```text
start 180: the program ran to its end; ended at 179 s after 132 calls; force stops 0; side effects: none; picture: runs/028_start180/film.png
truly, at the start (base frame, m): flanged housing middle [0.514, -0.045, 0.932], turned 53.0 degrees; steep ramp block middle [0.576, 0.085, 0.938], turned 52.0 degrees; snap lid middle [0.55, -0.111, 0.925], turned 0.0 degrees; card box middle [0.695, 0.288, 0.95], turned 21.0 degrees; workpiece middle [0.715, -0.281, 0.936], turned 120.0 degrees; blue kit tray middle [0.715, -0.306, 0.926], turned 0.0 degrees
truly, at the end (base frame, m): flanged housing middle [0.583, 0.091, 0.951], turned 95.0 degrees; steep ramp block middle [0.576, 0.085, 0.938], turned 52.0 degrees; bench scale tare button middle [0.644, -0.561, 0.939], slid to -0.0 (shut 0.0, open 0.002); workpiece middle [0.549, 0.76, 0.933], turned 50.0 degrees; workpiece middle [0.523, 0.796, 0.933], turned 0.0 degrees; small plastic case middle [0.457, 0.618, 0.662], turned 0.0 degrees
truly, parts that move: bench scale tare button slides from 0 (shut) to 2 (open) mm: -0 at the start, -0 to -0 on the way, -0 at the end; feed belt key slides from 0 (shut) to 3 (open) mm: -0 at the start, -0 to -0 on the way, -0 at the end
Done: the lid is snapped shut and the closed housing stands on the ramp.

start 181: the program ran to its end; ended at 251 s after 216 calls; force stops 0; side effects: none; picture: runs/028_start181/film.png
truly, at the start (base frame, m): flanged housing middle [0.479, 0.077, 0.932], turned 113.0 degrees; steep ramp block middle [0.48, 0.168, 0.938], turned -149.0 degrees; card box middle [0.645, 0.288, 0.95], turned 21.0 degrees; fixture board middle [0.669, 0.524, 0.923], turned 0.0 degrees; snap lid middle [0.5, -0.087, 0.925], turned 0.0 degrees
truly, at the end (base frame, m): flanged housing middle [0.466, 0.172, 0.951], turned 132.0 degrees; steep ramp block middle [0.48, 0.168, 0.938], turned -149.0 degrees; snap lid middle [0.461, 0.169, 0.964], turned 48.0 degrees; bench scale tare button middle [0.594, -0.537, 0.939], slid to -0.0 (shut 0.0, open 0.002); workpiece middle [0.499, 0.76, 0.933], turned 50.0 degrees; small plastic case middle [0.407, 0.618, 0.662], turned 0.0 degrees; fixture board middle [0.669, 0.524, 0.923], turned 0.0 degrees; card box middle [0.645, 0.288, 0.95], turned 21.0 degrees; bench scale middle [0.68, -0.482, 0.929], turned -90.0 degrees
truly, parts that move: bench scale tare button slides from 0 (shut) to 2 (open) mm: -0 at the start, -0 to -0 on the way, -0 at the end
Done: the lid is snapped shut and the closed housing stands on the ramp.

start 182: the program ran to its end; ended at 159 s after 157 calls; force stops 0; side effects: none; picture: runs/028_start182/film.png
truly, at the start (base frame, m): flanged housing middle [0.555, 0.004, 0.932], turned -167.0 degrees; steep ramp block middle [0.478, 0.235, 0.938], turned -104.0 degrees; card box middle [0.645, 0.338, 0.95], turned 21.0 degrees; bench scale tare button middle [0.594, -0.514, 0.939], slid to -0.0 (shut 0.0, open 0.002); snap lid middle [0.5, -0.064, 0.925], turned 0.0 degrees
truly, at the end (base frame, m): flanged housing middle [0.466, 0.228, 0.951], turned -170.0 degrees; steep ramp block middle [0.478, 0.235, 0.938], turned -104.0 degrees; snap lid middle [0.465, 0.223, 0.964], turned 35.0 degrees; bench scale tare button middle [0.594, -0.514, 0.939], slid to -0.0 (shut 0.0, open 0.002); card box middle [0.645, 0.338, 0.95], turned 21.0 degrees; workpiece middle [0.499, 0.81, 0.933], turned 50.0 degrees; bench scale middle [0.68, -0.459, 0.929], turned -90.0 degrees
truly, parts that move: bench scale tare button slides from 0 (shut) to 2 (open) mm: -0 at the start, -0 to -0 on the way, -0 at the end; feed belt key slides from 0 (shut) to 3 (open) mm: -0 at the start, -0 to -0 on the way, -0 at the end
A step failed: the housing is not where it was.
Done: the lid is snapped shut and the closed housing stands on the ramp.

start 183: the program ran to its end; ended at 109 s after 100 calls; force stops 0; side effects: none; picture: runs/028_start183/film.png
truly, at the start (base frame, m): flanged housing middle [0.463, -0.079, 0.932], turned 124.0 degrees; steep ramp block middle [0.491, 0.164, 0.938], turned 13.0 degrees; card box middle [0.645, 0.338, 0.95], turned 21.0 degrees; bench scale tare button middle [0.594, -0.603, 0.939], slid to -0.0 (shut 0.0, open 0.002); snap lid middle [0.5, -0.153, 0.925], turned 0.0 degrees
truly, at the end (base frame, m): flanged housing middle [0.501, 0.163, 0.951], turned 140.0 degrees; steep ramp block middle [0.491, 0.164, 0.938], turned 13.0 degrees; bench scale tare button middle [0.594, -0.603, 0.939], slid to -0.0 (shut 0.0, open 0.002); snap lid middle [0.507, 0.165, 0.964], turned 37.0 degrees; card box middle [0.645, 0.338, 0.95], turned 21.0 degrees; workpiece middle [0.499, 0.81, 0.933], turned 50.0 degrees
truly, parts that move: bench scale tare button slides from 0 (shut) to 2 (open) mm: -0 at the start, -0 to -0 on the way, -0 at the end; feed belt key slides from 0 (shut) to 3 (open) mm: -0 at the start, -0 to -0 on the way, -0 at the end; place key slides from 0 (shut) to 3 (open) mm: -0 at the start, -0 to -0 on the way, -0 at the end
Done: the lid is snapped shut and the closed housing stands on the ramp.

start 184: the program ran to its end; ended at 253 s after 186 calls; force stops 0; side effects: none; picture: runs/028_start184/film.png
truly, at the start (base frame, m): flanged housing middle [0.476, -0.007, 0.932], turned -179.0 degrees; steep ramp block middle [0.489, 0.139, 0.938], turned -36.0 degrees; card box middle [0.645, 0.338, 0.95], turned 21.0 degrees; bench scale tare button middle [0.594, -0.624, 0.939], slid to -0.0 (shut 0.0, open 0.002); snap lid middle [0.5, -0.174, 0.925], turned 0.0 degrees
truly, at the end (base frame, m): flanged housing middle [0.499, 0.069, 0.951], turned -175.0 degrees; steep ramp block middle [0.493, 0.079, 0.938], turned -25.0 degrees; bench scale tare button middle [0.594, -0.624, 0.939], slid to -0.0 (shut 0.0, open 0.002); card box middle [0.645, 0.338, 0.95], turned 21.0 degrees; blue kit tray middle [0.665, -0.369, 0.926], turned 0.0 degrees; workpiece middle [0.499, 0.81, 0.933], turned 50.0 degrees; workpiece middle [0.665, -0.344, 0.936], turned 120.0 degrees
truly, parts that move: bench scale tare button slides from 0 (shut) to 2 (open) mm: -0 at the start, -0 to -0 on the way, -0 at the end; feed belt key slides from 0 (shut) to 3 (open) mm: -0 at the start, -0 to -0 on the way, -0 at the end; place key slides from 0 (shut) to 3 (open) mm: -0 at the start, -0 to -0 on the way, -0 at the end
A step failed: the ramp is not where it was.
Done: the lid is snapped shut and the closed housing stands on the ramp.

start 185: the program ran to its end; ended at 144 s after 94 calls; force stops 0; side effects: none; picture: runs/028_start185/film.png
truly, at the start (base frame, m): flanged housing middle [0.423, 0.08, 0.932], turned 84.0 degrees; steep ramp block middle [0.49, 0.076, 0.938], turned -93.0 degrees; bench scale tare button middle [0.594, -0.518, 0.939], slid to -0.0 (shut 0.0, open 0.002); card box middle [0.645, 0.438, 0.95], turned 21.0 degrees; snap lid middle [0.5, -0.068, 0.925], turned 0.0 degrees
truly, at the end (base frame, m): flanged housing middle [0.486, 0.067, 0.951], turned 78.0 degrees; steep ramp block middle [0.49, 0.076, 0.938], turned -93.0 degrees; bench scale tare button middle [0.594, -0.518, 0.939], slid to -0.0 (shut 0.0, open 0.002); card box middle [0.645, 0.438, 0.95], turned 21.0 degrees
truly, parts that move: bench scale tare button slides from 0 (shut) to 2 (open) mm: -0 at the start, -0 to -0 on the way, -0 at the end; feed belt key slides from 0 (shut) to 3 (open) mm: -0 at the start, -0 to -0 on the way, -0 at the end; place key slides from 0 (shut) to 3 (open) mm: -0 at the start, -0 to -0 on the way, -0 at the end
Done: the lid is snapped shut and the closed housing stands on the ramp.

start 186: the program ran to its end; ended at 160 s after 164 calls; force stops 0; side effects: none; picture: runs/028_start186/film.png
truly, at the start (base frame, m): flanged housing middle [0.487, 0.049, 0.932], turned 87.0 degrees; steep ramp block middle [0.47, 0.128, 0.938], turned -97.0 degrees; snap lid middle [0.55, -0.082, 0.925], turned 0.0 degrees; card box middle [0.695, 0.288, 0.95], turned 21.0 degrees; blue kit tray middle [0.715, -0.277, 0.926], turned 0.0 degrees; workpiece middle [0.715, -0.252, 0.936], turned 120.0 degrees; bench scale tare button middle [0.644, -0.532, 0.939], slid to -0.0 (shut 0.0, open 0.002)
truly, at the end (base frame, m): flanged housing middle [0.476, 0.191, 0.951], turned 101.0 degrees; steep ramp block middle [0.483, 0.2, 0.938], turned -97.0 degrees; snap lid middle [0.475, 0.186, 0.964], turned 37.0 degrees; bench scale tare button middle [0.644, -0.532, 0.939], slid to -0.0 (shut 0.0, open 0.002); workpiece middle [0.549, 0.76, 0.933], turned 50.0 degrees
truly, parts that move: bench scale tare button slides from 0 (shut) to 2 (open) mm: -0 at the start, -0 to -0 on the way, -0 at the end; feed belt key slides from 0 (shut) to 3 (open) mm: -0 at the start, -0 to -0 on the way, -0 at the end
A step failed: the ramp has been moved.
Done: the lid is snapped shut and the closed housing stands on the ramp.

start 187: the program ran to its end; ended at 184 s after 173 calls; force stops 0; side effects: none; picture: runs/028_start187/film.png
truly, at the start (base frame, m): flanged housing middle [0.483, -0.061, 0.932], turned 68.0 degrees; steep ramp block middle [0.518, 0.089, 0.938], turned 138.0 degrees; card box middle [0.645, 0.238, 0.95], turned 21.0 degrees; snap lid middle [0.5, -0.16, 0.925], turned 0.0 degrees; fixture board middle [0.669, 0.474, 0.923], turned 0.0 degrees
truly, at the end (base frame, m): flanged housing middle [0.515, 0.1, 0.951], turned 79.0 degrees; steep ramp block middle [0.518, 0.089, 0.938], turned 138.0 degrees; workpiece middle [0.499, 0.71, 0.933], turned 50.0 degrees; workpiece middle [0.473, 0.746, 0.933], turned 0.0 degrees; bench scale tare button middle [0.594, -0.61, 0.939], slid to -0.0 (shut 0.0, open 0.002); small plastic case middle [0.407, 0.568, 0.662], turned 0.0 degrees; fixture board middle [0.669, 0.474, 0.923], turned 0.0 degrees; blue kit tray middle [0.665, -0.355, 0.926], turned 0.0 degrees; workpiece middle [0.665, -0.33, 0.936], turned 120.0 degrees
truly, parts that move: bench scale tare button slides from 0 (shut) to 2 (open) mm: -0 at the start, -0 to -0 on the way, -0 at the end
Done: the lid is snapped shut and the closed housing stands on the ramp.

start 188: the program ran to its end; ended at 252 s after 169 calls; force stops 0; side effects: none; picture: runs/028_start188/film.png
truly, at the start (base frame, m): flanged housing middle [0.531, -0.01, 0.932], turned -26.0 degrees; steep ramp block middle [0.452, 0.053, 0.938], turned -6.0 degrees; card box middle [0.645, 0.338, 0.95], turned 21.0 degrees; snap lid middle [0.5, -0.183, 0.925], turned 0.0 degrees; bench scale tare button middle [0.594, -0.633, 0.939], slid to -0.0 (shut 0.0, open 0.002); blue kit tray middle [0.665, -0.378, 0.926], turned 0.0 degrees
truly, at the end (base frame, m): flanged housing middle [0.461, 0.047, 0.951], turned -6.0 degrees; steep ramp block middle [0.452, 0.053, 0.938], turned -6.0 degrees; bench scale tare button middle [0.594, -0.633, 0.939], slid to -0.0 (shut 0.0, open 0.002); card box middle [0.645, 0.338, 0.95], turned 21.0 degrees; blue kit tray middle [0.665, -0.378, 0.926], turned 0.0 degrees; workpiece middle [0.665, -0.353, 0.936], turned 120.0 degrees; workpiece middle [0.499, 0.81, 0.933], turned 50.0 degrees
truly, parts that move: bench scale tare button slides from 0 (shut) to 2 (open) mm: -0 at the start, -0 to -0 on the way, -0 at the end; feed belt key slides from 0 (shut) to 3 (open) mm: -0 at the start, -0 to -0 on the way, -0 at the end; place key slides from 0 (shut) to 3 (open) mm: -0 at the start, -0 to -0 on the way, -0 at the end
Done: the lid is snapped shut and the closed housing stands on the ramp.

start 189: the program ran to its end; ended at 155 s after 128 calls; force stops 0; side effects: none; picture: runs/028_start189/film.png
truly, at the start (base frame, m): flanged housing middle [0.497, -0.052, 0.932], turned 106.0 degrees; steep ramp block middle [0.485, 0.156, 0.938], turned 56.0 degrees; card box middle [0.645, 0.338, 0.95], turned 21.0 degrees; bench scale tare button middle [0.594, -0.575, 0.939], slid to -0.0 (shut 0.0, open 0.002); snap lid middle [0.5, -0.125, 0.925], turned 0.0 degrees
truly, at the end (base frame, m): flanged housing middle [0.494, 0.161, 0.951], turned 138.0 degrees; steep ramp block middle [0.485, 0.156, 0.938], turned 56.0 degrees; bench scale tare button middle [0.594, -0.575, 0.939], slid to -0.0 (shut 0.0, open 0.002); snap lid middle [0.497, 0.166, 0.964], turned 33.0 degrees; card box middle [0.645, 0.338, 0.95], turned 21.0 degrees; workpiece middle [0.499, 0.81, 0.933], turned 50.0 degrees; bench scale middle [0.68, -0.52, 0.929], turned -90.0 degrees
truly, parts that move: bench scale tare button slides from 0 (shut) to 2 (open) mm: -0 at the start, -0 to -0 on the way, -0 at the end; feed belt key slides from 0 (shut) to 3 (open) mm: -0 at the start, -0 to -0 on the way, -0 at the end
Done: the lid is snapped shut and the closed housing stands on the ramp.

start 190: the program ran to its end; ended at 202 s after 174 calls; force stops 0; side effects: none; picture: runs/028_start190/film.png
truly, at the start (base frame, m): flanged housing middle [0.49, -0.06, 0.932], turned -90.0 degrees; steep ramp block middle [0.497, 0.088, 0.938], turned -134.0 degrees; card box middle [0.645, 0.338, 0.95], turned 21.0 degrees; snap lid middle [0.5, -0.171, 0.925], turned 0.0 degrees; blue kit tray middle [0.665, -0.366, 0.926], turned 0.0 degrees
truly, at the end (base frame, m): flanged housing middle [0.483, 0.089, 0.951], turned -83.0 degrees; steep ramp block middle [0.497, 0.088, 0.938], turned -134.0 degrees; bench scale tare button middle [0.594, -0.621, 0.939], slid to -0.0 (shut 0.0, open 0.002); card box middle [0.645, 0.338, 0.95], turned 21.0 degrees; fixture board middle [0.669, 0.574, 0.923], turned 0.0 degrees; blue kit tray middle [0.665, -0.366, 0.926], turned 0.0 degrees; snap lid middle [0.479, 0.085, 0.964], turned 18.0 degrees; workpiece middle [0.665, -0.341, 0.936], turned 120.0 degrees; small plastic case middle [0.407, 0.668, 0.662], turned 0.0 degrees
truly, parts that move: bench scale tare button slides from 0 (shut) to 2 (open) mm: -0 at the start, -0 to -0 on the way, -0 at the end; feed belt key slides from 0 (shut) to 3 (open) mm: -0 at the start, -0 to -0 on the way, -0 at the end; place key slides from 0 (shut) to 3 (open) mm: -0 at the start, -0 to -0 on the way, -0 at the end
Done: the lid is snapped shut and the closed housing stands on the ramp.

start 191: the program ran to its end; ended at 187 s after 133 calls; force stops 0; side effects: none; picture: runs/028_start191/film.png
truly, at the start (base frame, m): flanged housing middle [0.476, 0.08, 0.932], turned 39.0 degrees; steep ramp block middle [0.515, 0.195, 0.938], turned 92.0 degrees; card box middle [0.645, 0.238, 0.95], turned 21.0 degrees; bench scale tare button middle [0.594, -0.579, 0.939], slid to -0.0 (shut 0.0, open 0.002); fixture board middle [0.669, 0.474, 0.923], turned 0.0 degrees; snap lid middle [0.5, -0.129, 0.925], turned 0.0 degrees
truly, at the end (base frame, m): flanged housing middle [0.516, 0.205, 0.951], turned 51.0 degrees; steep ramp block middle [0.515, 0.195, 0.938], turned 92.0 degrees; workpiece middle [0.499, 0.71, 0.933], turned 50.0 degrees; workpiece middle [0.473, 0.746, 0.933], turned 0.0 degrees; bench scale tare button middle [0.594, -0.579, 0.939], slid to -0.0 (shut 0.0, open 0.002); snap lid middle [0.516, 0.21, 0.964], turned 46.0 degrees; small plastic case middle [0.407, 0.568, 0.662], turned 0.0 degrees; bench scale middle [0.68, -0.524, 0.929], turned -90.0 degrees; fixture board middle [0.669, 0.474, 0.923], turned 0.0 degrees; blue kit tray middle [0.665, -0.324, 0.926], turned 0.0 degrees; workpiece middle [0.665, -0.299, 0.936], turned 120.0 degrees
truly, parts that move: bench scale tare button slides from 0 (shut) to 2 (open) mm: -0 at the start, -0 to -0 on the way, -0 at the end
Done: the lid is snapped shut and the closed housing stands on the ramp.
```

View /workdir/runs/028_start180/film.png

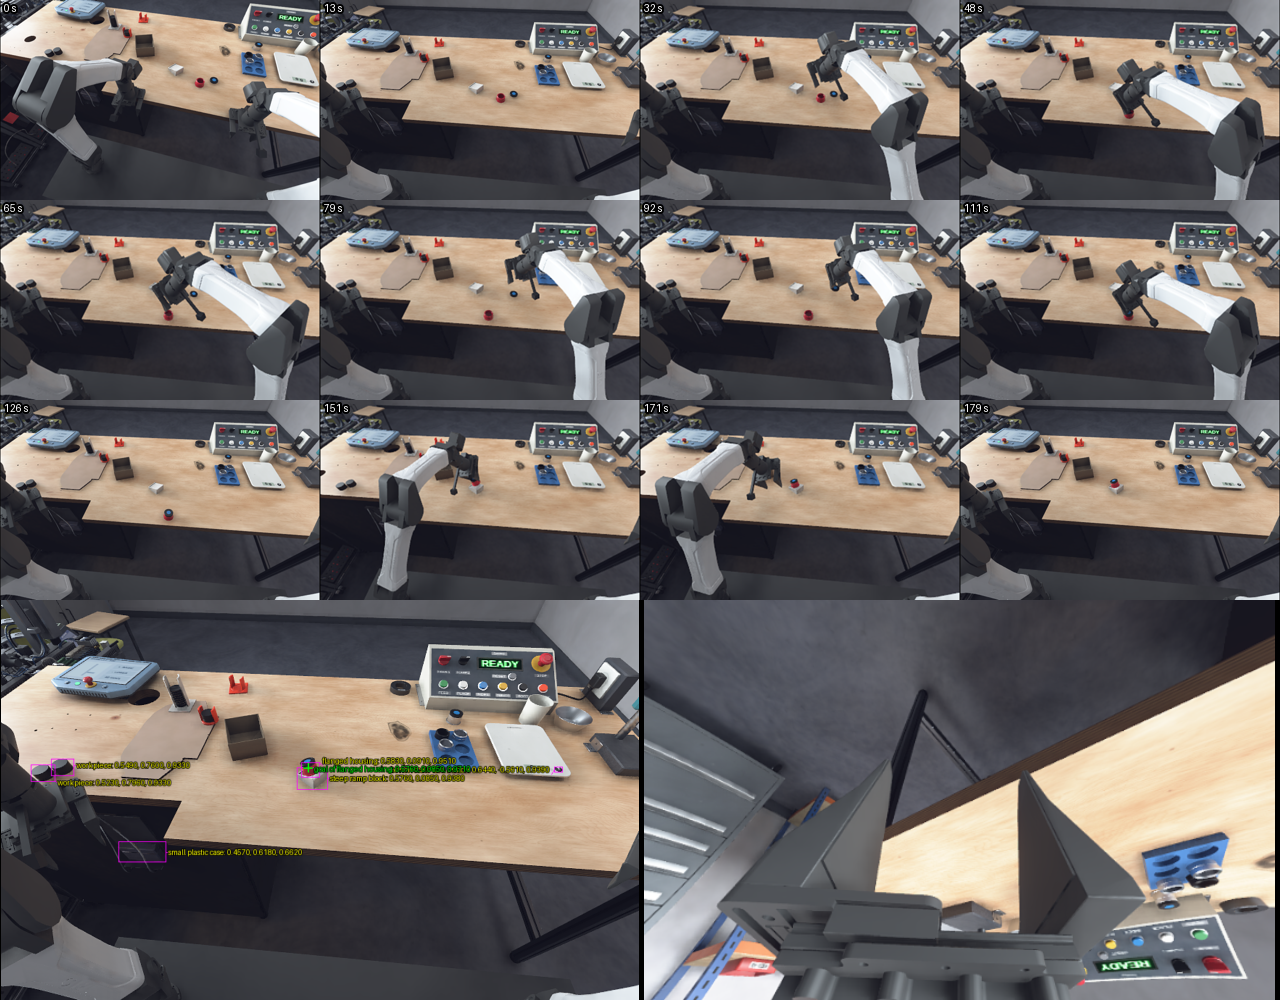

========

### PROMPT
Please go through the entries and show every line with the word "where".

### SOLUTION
A step failed: the housing is not where it was.
A step failed: the ramp is not where it was.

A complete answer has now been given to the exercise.